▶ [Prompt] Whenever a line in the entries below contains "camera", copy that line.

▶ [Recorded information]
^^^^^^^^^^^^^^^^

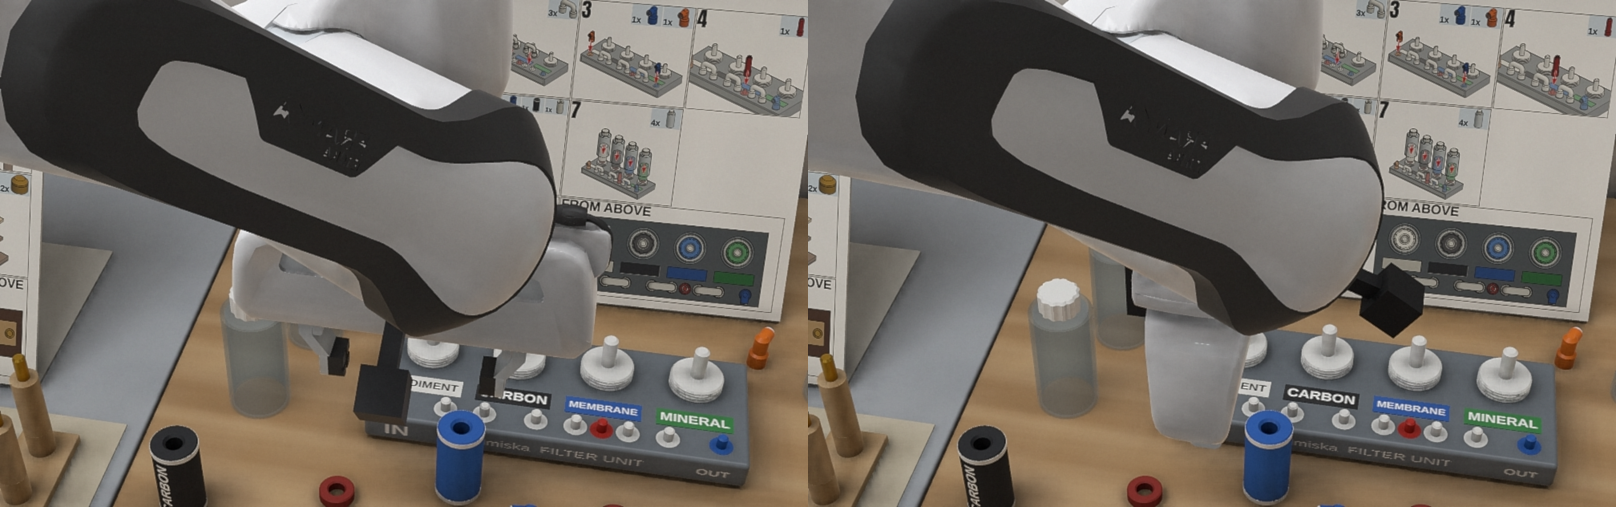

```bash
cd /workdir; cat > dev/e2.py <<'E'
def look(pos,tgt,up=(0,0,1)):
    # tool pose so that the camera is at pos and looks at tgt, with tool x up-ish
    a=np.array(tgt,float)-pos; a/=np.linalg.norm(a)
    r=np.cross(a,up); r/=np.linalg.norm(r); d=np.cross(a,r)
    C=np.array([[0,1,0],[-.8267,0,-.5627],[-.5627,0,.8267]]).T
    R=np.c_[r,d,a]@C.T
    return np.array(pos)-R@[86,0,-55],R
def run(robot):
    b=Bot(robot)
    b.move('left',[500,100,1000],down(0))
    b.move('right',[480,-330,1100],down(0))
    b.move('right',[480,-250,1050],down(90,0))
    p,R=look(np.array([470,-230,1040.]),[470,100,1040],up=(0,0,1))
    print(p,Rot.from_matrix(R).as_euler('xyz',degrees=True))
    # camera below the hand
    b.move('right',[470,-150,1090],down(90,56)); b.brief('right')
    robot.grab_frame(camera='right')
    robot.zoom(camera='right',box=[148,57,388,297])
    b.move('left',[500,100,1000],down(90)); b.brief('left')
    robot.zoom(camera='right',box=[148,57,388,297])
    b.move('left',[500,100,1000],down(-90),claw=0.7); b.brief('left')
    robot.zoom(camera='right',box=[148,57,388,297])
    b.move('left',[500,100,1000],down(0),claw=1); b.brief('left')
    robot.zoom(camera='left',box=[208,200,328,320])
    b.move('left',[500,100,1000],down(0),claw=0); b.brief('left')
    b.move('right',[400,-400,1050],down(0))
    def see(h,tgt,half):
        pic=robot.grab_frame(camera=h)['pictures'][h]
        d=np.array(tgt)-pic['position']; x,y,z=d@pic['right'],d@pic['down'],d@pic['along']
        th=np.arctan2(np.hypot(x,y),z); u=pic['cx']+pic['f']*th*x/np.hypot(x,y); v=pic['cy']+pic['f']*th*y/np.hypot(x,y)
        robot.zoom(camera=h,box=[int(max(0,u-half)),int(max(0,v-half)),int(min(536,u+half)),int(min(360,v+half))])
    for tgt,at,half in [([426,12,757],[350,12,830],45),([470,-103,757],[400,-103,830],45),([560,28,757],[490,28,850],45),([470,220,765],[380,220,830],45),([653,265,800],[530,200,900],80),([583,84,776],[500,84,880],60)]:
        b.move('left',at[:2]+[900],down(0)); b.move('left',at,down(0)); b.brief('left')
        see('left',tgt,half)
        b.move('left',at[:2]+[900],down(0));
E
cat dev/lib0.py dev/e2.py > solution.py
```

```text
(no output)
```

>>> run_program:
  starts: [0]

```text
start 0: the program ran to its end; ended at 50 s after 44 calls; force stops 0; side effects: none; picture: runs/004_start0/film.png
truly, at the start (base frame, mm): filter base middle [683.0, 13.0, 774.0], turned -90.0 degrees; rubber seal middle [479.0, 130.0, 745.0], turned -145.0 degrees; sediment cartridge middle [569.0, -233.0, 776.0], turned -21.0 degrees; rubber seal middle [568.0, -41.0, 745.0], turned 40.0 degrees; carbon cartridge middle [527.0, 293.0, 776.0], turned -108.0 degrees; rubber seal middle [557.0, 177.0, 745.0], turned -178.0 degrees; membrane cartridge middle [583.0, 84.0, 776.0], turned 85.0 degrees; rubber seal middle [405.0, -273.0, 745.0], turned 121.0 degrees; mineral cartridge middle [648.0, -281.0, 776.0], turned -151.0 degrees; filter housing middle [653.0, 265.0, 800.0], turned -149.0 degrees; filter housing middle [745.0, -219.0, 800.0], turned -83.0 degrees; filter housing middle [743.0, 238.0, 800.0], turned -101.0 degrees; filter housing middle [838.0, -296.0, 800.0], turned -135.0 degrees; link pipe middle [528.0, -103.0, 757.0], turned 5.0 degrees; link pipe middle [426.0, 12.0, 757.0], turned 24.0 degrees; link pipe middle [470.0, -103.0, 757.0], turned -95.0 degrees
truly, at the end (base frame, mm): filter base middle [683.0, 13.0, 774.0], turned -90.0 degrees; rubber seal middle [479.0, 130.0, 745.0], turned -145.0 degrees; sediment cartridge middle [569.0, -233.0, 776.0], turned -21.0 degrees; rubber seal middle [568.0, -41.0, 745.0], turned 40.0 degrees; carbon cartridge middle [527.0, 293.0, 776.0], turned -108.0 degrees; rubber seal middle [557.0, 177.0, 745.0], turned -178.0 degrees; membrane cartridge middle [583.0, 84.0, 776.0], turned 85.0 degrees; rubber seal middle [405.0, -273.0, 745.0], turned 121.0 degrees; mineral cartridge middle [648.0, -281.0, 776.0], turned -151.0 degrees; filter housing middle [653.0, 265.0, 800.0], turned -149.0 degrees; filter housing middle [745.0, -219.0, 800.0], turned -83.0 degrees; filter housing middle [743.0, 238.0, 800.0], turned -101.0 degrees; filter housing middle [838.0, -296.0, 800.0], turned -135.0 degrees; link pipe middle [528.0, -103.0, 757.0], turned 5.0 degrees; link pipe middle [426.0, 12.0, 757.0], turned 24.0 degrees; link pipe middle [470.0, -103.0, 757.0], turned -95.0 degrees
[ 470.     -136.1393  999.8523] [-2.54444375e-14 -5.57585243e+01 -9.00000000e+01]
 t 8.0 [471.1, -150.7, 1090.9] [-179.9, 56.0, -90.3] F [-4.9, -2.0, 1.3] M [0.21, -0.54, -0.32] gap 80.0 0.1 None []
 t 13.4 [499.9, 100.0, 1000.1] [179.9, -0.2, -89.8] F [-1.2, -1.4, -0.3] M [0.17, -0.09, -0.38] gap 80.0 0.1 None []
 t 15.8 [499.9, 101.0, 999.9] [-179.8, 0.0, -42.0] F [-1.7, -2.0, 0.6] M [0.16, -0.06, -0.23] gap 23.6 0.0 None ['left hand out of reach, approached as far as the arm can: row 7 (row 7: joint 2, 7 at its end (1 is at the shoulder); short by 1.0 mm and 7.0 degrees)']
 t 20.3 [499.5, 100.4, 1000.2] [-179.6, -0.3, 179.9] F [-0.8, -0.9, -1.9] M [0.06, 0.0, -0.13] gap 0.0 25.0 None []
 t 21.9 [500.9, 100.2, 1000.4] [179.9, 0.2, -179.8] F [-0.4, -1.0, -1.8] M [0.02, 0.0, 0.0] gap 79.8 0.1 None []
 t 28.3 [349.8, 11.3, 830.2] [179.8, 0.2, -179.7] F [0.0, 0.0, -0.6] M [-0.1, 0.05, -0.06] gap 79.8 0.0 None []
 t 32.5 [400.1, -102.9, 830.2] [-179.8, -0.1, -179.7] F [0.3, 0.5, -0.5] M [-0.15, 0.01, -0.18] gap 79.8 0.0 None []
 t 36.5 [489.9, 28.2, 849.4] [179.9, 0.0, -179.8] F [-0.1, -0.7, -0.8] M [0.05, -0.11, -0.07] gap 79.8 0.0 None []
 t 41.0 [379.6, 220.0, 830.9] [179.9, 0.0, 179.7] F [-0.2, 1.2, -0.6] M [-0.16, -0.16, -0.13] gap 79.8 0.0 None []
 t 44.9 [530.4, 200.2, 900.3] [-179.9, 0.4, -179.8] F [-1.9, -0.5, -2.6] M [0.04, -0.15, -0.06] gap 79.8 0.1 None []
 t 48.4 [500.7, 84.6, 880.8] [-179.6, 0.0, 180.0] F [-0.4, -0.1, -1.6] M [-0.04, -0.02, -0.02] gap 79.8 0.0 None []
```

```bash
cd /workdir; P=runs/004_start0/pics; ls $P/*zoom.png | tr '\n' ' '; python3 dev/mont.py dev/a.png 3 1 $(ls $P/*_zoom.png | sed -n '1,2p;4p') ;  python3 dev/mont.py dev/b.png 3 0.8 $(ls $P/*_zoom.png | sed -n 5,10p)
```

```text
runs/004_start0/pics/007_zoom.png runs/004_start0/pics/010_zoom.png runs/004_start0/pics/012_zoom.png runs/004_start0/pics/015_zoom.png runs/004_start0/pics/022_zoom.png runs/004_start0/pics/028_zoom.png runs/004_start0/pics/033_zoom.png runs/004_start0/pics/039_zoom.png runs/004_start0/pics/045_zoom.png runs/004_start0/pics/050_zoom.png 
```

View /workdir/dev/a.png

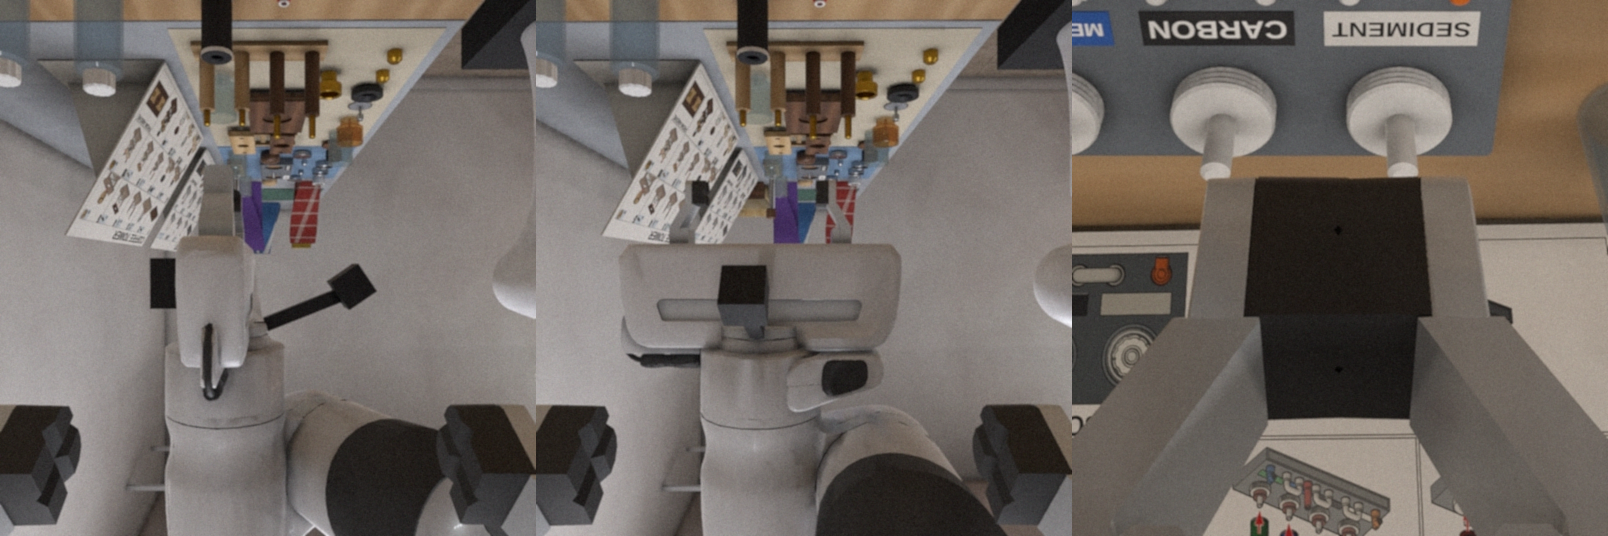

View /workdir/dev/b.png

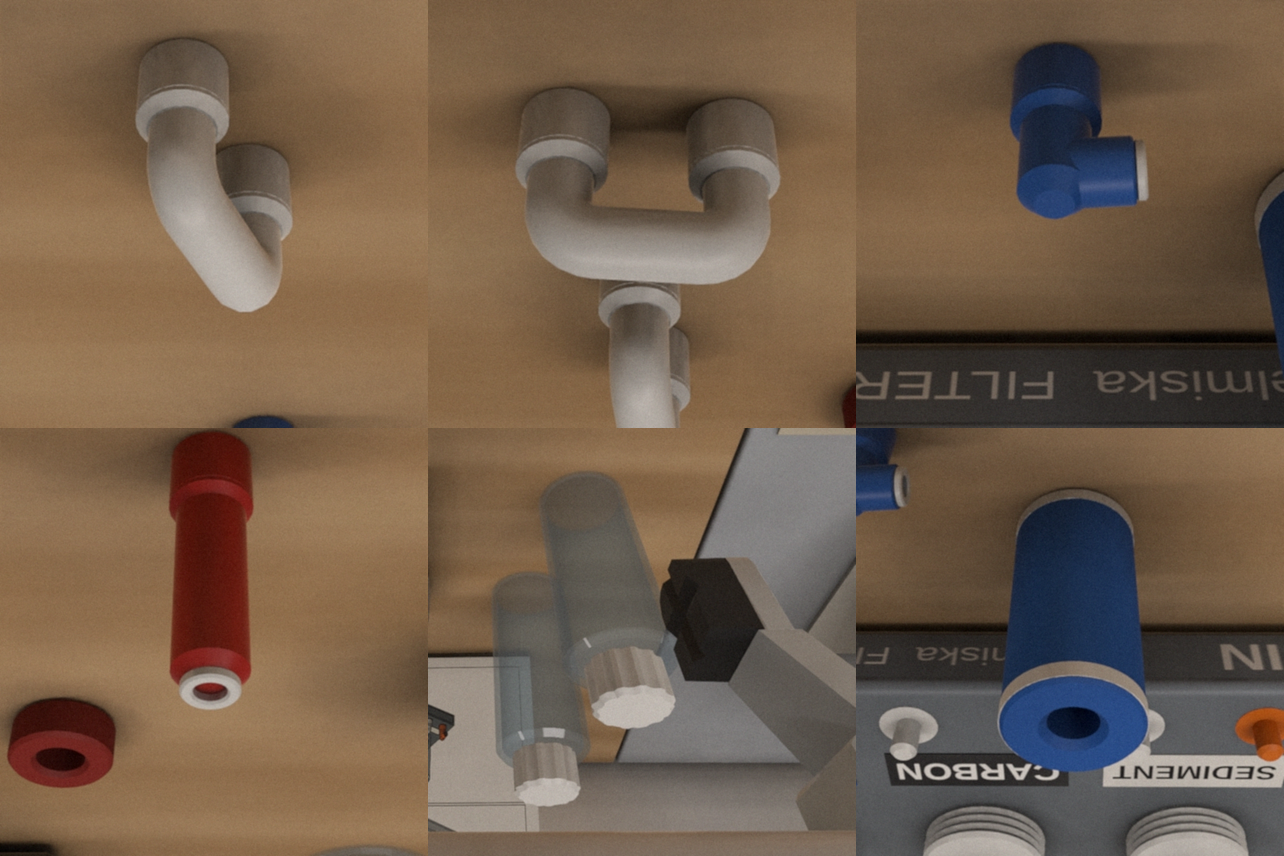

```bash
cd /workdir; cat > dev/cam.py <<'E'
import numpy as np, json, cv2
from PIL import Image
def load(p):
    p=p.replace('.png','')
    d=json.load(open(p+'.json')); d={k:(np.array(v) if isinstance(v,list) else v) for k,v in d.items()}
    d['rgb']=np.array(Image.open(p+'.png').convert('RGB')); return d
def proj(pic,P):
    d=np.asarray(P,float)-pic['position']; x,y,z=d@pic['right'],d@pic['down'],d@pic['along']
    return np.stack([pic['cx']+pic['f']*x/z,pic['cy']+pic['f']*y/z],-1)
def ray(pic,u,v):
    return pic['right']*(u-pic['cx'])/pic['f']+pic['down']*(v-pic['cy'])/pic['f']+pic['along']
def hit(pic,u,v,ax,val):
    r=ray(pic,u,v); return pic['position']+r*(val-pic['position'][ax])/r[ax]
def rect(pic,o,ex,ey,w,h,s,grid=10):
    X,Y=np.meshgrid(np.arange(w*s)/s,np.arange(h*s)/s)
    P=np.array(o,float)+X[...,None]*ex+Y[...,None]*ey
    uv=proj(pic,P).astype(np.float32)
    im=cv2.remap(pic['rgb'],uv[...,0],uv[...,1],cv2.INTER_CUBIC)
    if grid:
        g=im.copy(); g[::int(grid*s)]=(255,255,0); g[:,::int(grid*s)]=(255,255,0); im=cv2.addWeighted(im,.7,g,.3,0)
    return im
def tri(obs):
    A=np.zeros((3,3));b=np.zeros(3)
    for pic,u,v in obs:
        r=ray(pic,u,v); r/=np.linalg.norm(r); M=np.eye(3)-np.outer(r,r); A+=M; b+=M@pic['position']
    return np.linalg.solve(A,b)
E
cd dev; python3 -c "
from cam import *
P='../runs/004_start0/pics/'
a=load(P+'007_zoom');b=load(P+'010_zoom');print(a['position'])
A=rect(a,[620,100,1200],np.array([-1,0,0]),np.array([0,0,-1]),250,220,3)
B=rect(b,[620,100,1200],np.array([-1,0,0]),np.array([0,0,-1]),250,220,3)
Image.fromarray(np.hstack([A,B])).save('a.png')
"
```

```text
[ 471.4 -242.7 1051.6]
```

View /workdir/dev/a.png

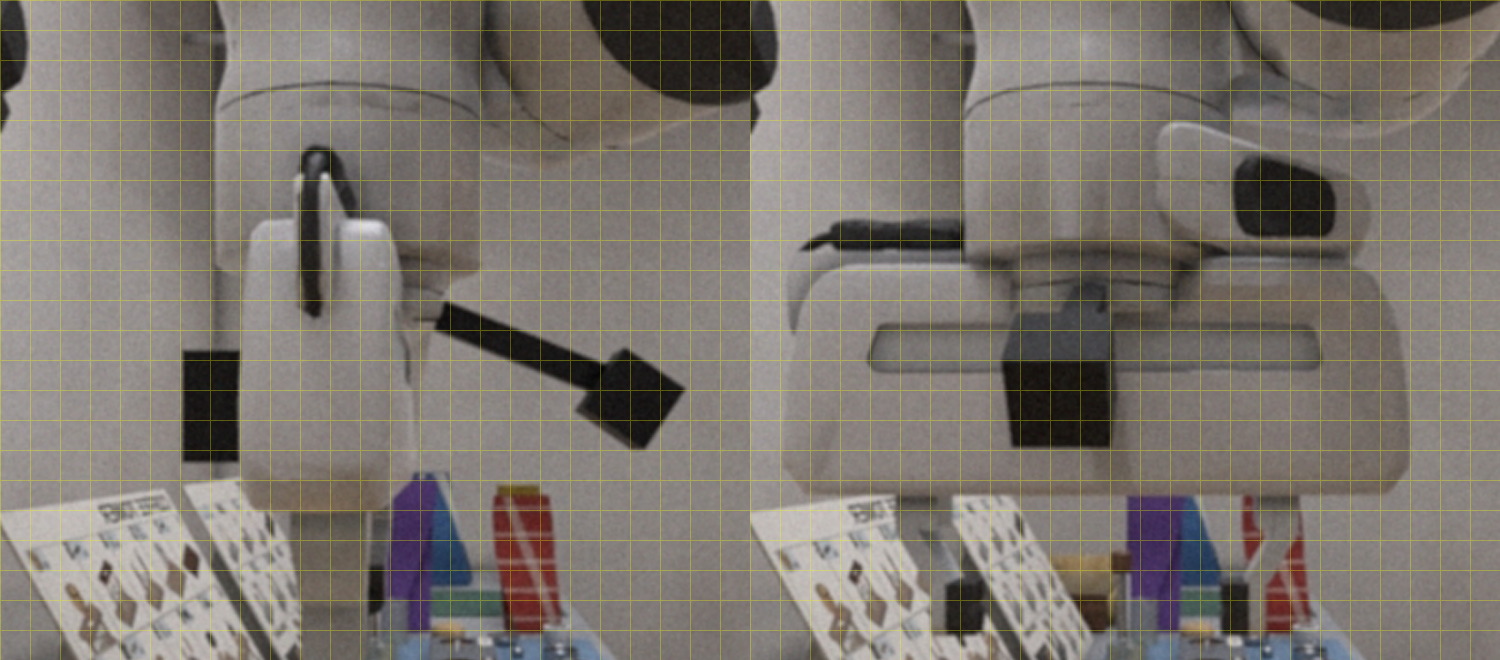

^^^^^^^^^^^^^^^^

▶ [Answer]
    # tool pose so that the camera is at pos and looks at tgt, with tool x up-ish
    # camera below the hand
    robot.grab_frame(camera='right')
    robot.zoom(camera='right',box=[148,57,388,297])
    robot.zoom(camera='right',box=[148,57,388,297])
    robot.zoom(camera='right',box=[148,57,388,297])
    robot.zoom(camera='left',box=[208,200,328,320])
        pic=robot.grab_frame(camera=h)['pictures'][h]
        robot.zoom(camera=h,box=[int(max(0,u-half)),int(max(0,v-half)),int(min(536,u+half)),int(min(360,v+half))])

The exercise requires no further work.